Define your entire agent team in a single YAML file. The Composer parses the spec and builds a live agent tree - no Python wiring needed.
pip install orxhestra[composer]
Quick Start
defaults:
model:
provider: anthropic
name: claude-opus-4-7
agents:
assistant:
type: llm
instructions: You are a helpful assistant.
main_agent: assistant
from orxhestra.composer import Composer
agent = Composer.from_yaml("orx.yaml")
async for event in agent.astream("Hello!"):
if event.is_final_response():
print(event.text)
Drops you into the interactive REPL with your YAML agent as the root. orx orx.yaml --serve -p 9000
Exposes the agent tree as an A2A v1.0 JSON-RPC endpoint on :9000.
Architecture
The Composer is built around three modular registries under builders/:
composer/
├── __init__.py # Public API: Composer, register_*
├── composer.py # Orchestrates YAML → agent tree
├── errors.py # ComposerError, CircularReferenceError
├── schema.py # Pydantic models for YAML validation
└── builders/
├── agents/ # Agent builder registry
│ ├── __init__.py # register(), get(), Helpers, BuildFn protocol
│ ├── _common.py # Shared LLM + composite builder logic
│ ├── llm.py # LlmAgent builder
│ ├── react.py # ReActAgent builder
│ ├── sequential.py # SequentialAgent builder (via build_composite)
│ ├── parallel.py # ParallelAgent builder (via build_composite)
│ ├── loop.py # LoopAgent builder (via build_composite)
│ └── a2a.py # A2AAgent builder
├── models/ # Model provider registry
│ └── __init__.py # register(), create()
└── tools/ # Tool-type registry + built-in tools
└── __init__.py # register_builtin(), register_tool_resolver(), resolve_*()

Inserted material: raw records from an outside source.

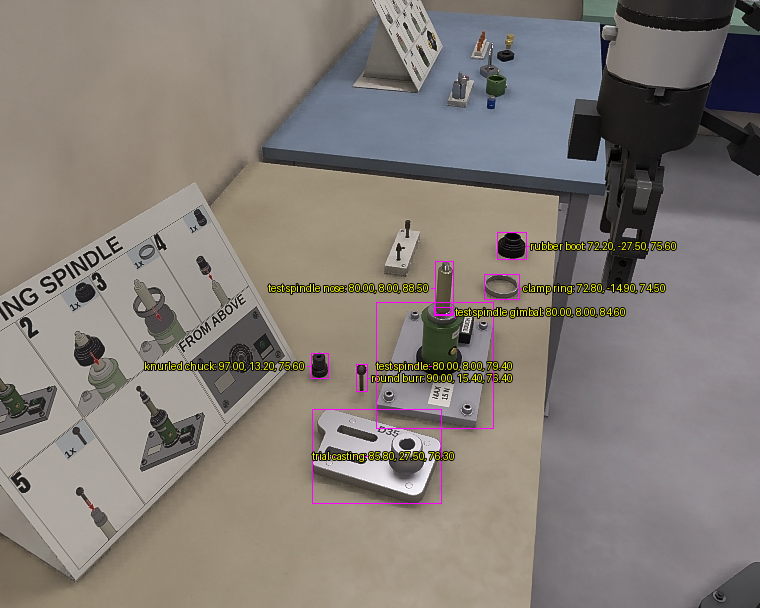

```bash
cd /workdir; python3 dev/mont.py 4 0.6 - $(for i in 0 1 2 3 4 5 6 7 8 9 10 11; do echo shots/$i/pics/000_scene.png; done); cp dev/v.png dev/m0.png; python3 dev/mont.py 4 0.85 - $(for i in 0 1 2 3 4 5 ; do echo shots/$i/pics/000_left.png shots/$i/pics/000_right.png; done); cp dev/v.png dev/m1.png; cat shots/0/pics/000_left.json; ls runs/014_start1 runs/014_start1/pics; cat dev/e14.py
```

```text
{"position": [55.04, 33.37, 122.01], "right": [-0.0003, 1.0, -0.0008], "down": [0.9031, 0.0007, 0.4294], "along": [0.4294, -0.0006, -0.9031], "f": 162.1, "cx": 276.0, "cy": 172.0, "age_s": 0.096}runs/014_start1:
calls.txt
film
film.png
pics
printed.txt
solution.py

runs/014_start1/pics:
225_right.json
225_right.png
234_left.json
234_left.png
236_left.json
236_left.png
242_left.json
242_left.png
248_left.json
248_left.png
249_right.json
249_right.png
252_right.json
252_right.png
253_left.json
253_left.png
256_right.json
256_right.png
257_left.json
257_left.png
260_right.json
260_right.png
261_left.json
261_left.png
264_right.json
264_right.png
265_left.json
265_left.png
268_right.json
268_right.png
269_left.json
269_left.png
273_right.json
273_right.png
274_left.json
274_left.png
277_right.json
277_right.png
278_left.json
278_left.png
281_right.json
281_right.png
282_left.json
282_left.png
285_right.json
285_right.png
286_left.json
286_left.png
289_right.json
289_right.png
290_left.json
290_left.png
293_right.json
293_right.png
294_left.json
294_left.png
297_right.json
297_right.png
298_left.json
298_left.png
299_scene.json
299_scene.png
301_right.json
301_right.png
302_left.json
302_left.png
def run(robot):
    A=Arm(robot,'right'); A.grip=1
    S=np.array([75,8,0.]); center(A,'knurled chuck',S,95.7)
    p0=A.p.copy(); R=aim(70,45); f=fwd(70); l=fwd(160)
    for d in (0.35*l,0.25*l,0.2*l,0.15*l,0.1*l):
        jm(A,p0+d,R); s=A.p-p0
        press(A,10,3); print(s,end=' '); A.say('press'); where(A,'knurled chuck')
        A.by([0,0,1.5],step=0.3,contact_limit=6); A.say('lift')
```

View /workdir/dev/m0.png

Each registry is independently extensible — register a custom agent type, model provider, built-in tool, or whole new tool type without touching any other code.
YAML Schema
defaults
Global settings inherited by all agents.
defaults:
model:
provider: anthropic # openai | anthropic | google | dotted.import.path
name: claude-opus-4-7
temperature: 0.7 # optional
max_iterations: 10
models
Named model configurations. Agents reference them by name instead of repeating inline config.
models:
fast:
provider: openai
name: gpt-5.4-mini
temperature: 0.0
smart:
provider: anthropic
name: claude-opus-4-7
max_tokens: 8192
api_key: "sk-ant-..."
local:
provider: "myapp.models.OllamaChat" # dotted import path
name: llama3
base_url: "http://localhost:11434"
Any key beyond provider, name, and temperature is forwarded directly to the LangChain model constructor (e.g. max_tokens, api_key, base_url, timeout, etc.).
Agents reference models by name:
agents:
researcher:
type: llm
model: smart # reference to models section
summarizer:
type: llm
model: fast # different model for different agent
Or use inline model: for one-off overrides:
agents:
bot:
type: llm
model:
provider: openai
name: gpt-5.4
max_tokens: 4096
Named tool definitions referenced by agents. Every tool entry must set exactly one of function, mcp, builtin, agent, transfer, or custom.
tools:
# Python function by import path
search:
function: "myapp.tools.search_web"
# MCP server
weather:
mcp:
url: "http://localhost:8001/mcp"
# Built-in tools
exit:
builtin: exit_loop
fs:
builtin: filesystem # ls, read_file, write_file, edit_file, mkdir, glob, grep
sh:
builtin: shell # shell_exec, shell_exec_background
# Agent as tool (AgentTool)
researcher:
agent: ResearchAgent
# Transfer routing (hand off to one of several targets)
router:
transfer:
targets: [sales, support]
# Custom tool type — dispatched via register_tool_resolver()
notifier:
custom:
type: webhook # must match a registered resolver
url: https://example.com/notify
name: notify
The custom: type is the escape hatch for third-party tool kinds. Register a resolver with register_tool_resolver("webhook", my_resolver) and the composer will dispatch custom.type == "webhook" entries to your callable. See Extending.
skills
Named skill definitions, referenced by agents. Each agent that lists skills gets its own in-memory skill store with list_skills and load_skill tools.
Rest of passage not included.